In New Hampshire, child support is established by statute, and described in New Hampshire Revised Statutes §458-C:3: Child Support Formula. To calculate support, the court multiplies the parents' total net income by the appropriate percentage found on the child support table. The total child support obligation is divided between the parents in proportion to their respective incomes. The court deducts allowable childcare expenses or medical support obligation expenses incurred by the custodial parent from the adjusted gross income of the custodial parent. The court deviates from the guidelines when following them would be “unjust or inappropriate.” Generally, support ends at 18 years of age, or when the child marries married or begins military service. Many parents agree to a support amount that is different than the state guidelines. When doing so, the court will compare the agreed upon amount to the amount produced by the state guidelines before approving or denying it. Parents are often burdened with the task of making the judge understand why the amount they have agreed upon is better suited and fully adequate to support the child (ren).
    • Property Division: Equitable distribution, with an all-property routine.
    • Appreciation of Separate Property: The appreciation of separate property is marital.
    • Attendance at Hearing: Both spouses must attend the First Appearance Session, which is not really a hearing, but rather an opportunity for the Court to meet with the parties and explain how the process will go. If both parties agree to waive the divorce hearing in the Final Decree, the First Appearance Session is the only time either appears in court. If one spouse lives a outside the state, oftentimes the requirement to attend the First Appearance Session is waived.
    • Fault Considered in Property Division: No.
    • Waiting period after Divorce for Remarriage: None.
    • Ways to Serve Spouse: Divorce papers may be served on the office of the Secretary of State, with the same effect as if served on the defendant at his or her abode or place of business in the state or country where he or she resides.

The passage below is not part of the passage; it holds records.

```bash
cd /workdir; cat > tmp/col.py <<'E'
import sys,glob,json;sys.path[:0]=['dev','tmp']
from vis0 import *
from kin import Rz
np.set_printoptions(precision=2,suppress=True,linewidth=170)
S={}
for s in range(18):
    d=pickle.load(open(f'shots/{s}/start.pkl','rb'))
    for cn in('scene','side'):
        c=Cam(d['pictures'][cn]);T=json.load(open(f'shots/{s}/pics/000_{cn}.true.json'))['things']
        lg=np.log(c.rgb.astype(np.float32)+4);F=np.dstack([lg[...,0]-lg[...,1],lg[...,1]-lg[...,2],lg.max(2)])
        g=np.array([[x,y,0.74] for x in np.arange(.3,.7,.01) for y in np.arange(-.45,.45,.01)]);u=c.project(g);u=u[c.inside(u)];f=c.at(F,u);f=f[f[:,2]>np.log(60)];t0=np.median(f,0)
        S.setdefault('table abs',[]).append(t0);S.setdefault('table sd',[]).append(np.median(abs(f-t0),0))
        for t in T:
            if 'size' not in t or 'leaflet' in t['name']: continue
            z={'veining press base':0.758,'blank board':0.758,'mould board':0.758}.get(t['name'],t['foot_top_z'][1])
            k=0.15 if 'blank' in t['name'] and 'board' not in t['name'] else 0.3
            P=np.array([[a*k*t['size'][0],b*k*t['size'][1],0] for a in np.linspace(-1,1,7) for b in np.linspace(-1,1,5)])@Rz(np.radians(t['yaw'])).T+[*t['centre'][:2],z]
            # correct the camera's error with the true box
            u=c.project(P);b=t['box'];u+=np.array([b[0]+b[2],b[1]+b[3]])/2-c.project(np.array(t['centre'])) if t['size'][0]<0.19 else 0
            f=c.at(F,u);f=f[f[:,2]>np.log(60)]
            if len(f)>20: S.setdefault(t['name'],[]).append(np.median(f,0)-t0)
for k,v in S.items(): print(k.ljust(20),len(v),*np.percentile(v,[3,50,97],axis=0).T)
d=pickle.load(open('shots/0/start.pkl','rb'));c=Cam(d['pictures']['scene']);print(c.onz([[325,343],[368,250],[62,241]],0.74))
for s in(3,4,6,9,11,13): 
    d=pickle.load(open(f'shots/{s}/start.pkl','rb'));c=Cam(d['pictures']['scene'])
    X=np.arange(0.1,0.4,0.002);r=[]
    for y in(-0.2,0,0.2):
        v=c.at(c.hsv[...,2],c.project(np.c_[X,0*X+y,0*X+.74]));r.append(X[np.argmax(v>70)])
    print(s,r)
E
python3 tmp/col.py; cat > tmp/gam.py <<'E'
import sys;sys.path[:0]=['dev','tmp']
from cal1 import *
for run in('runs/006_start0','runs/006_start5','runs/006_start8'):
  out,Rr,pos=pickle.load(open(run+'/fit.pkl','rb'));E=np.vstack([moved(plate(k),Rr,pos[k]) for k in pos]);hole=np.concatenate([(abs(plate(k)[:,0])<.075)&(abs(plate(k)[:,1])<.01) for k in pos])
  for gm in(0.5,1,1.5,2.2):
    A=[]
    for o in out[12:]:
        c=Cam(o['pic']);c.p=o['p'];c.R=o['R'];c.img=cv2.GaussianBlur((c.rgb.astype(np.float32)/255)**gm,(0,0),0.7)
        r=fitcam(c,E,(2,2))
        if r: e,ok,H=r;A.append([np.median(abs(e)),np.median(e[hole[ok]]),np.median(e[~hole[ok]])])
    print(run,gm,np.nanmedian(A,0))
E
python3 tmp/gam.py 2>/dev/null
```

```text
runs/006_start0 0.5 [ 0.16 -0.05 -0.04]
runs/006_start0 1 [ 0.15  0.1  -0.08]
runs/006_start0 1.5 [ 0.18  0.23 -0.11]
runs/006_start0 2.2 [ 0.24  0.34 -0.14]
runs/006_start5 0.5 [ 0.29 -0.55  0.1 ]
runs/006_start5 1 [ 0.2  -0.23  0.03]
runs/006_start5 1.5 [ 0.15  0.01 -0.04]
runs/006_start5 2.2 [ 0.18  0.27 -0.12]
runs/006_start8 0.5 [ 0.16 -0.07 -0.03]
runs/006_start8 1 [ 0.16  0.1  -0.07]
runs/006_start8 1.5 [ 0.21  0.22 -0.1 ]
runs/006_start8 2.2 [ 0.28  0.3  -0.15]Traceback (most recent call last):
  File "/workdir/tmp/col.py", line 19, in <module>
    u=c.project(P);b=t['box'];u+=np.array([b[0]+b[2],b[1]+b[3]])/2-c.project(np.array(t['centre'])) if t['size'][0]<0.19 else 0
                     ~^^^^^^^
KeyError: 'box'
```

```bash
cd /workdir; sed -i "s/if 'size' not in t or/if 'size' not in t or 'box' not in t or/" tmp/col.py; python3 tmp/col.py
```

    • Divorce Records: The NH Department of State, Division of Vital Records Administration, Registration/Certification
In New Hampshire, a person wanting a copy of a Divorce Certificate completes the Form VR201, which is an application for a certified copy of the divorce record. He or she submits the application to the New Hampshire Department of State, Division of Vital Records Administration, Registration/Certification, located at 71 South Fruit Street, Concord, New Hampshire 03301 and must follow specific instructions regarding payments and self addressed return envelopes etc. Certified copies of Divorce Certificates are only released to applicants that clearly have a "direct and tangible" interest in obtaining the record. This way a certified copy is not available to the public for privacy reasons. When making the application, one must provide proper identification and it is often restricted to parties of the divorce case, specially the spouses and/or relatives. A copy of the actual Decree of Divorce must be obtained from the county in which the divorce was filed and finalized. The actual Decree of Divorce will contain the terms of the divorce settlement versus just the basic facts that are included in the Divorce Certificate.